Learning KDE things from Windows

It's funny how learning things about one platform can teach you about another. Despite all the differences, there are still lots of little similarities that carry over from one to another. In a way, it's kind of comforting.

Take today, for example. I was having a slow day at work, so to control the bordom, I downloaded some old episodes of Scott Hanselman's podcast, Hanselminutes. The episode in question was on the top ten Windows tools/features you didn't know you had. The first tip (#10) was that you can still use the keyboard in the middle of a drag-and-drop operation. So, for example, you can still alt+Tab, use a VirtuaWin hotkey to switch desktop, and just generall do a bunch of stuff I never thought to do with drag-and-drop. It just struck me as both very handy and so obvious I can't believe I never thought of it.

So, naturally, the first thing I did was try it out. Unsurprisingly, it worked and was very cool. And just as naturally, the second thing I did was fire up Kubuntu Edgy in VMware to see if it worked in KDE. And guess what - it does! Not that I should be surprised - there's no reason I know of why it wouldn't work in KDE. It's just that when you go back and forth between Linux and Windows, you get used to the idea that everything is always different. This was one of those "freebies" you discover every now and then that makes you feel nice.

prompt.pngIn fact, the relative closeness of KDE to Windows is what attracted me to it in the first place. I started off with the Unices back when GNOME and KDE were in the 1.x releases and - let's face it - they both sucked. Thus I was an old-school AfterStep user for several years and then migrated to ROX and Sawfish. But while ROX was nice, and I really bought into the idea of how it worked, the user experience was just too different from Windows. After a while, going back and forth started to feel jarring. I just had to bring the two closer together. And since there's not much you can do about the interface for Windows, it was obvious that the Linux side would have to change.

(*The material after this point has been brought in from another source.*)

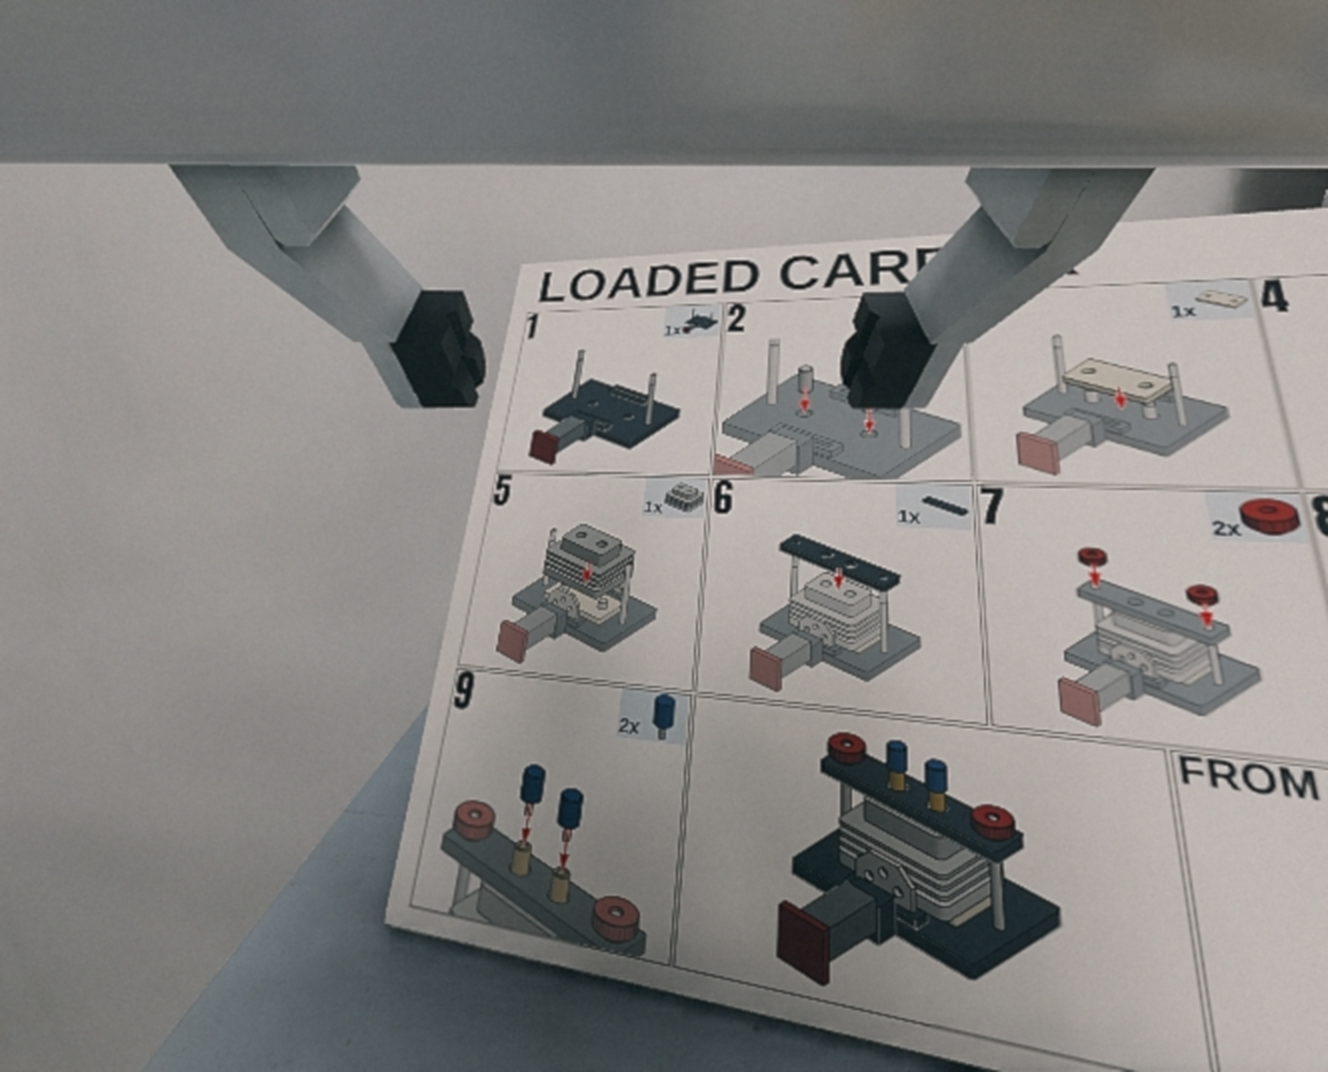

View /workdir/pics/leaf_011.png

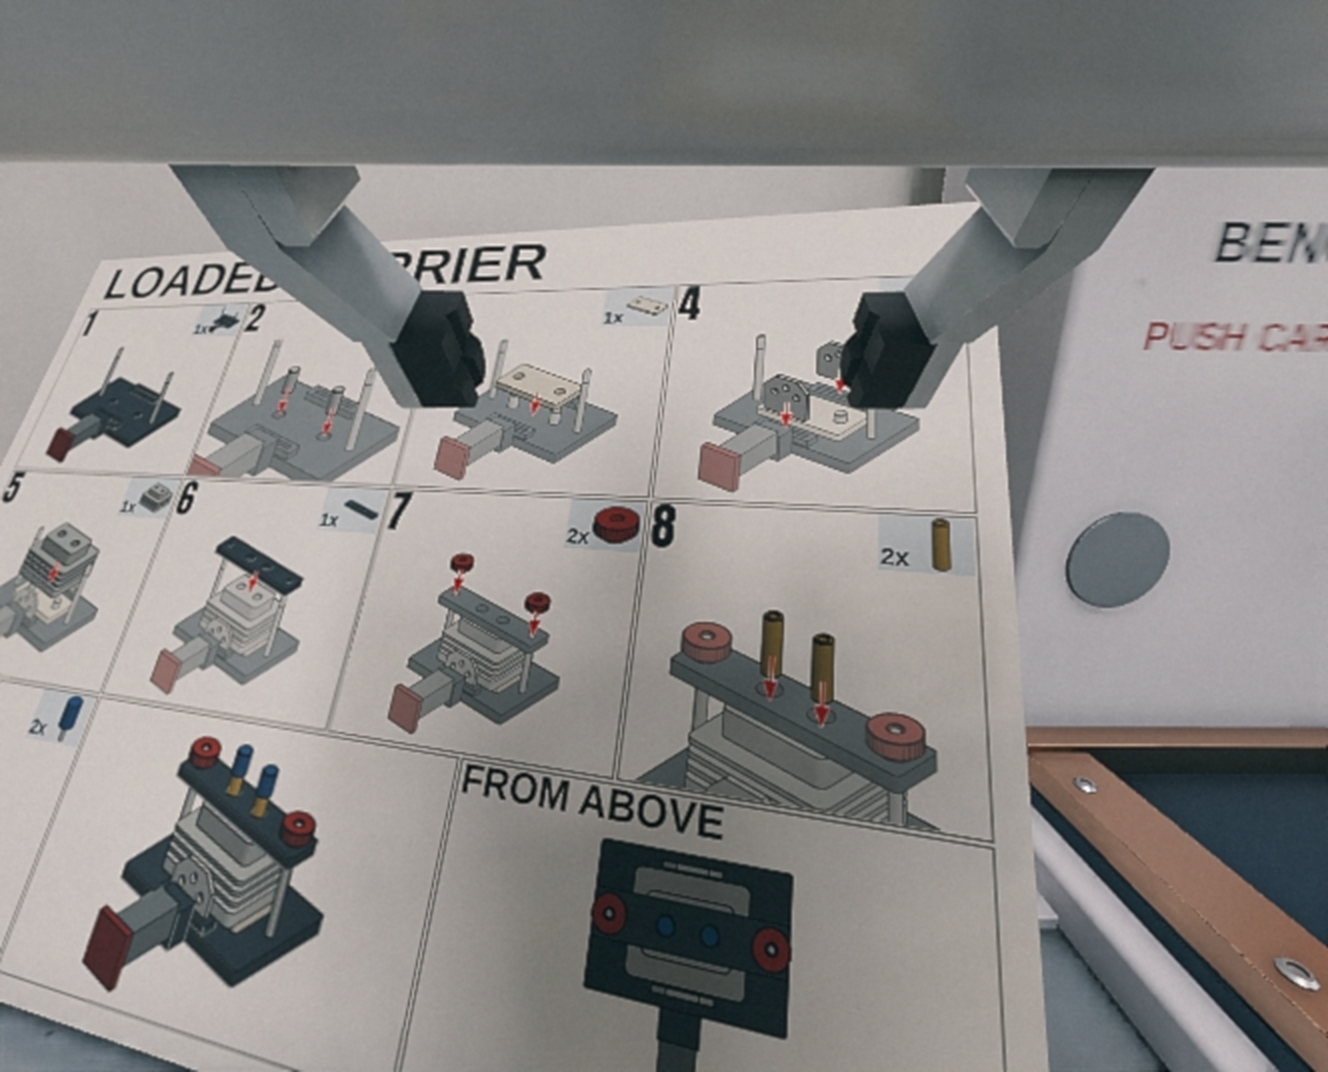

I really appreciate it when KDE and other Linux desktop projects make things more Windows-like. Windows might get some things wrong, but there is also a lot that it gets right. Real respect for the user is fixing the geniune problems with the interface he's accustomed to, not making things different for the sake of being different or for some abstract design principles. I think Tog said it best in discussing the differences between Windows and Macs:

Consistency is a funny thing. The most important area of consistency is the area most people don't even think about; which is why it is the most important area. What am I talking about? Shortcut keys. Button ordering. And all those other little things users learned way-back-when, soon absorbed into habit, and never considered again. The way a lot of these work is backwards in Windows. No, let me correct that. It was backwards in Windows, until Windows hit a 90% market share. Now, it is backwards in Macintosh.